A one-woman performance from Alexx Rouse (her debut at Cincy Fringe), Busted Bumpers is also about her father. The dramedy is told in long diatribes dealing with her 40-minute car rides to Saint Xavier High School in downtown Cincinnati with the man and is described as a “non-whiny solo show for anyone with a dad.” Her dad is known for giving way too much detail and having strong beliefs. Rouse discovers that her family isn’t as perfect as she had believed. Also worth noting: Rouse’s performance has a keen sense of Cincinnati.

The only props that she utilizes are a chair, a bowler hat and a stick. The chair doubles as the driver’s seat of the old dilapidated car that she “grew up in.” Rouse alternates standing before the audience in all her vulnerable glory and then hopping onto the chair in a precarious way that surely could go haywire in future shows. The hat and stick play into sections of the show in which she acts out her father’s rants in vaudevillian, silent-film dance sequences. The implication is, of course, that her father was dancing around his problems, just as Rouse comes to realize she does. 

Music is a key component as well. Her father’s taste in ’70s classic Rock permeates the show. At one point she breaks into the Eagle’s “Peaceful Easy Feeling” with bittersweet aplomb. What this all comes to signify is how much her father dominated her life.

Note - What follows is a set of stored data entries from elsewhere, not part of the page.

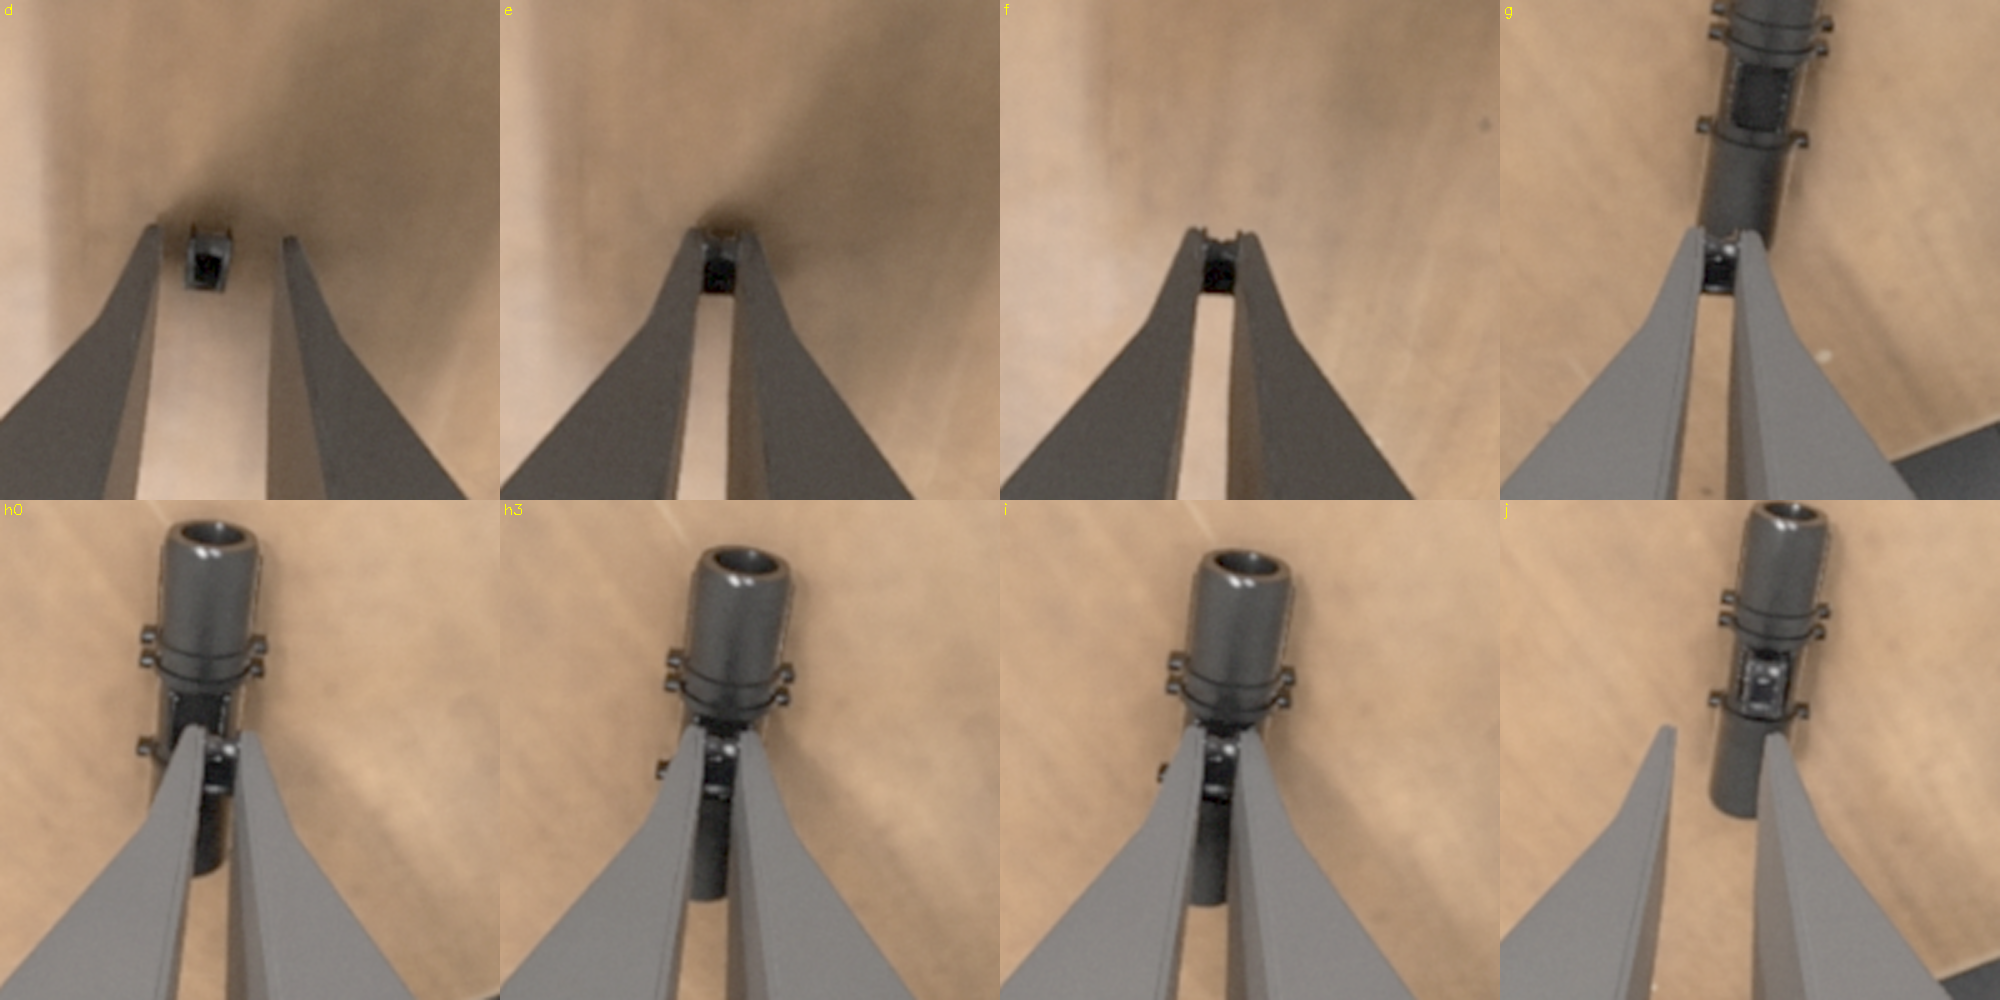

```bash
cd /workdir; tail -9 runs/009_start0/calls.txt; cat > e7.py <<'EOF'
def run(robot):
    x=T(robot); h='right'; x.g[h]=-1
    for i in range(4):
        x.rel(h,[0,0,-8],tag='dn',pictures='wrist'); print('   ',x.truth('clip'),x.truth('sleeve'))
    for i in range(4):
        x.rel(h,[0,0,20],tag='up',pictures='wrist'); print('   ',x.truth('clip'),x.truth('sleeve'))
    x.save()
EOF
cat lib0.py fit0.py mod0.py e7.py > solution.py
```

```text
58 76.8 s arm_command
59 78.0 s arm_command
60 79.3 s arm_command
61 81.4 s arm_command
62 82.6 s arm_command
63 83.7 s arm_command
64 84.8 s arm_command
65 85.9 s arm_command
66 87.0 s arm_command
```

But most importantly, Rouse’s show is very funny. She has charisma and commands the stage with a manic energy and staccato rhythm that keep the show moving along. At times it feels as if she’s reaching for the joke, such as a sequence in which she tears into Minnesota. This one feels as if it’s punching down, but more of her humor is hit than miss. Her modern lexicon, with casual references to “safe spaces” and being “triggered,” is laced with a degree of irony that always lets the audience know they’re in on the joke.

As Rouse puts it, she’s just a short white girl showing up to complain about her father. But in her specificity she finds universal truths. Many people spend their lives grappling with the impact of their parents, but not everyone can make that struggle so entertaining. 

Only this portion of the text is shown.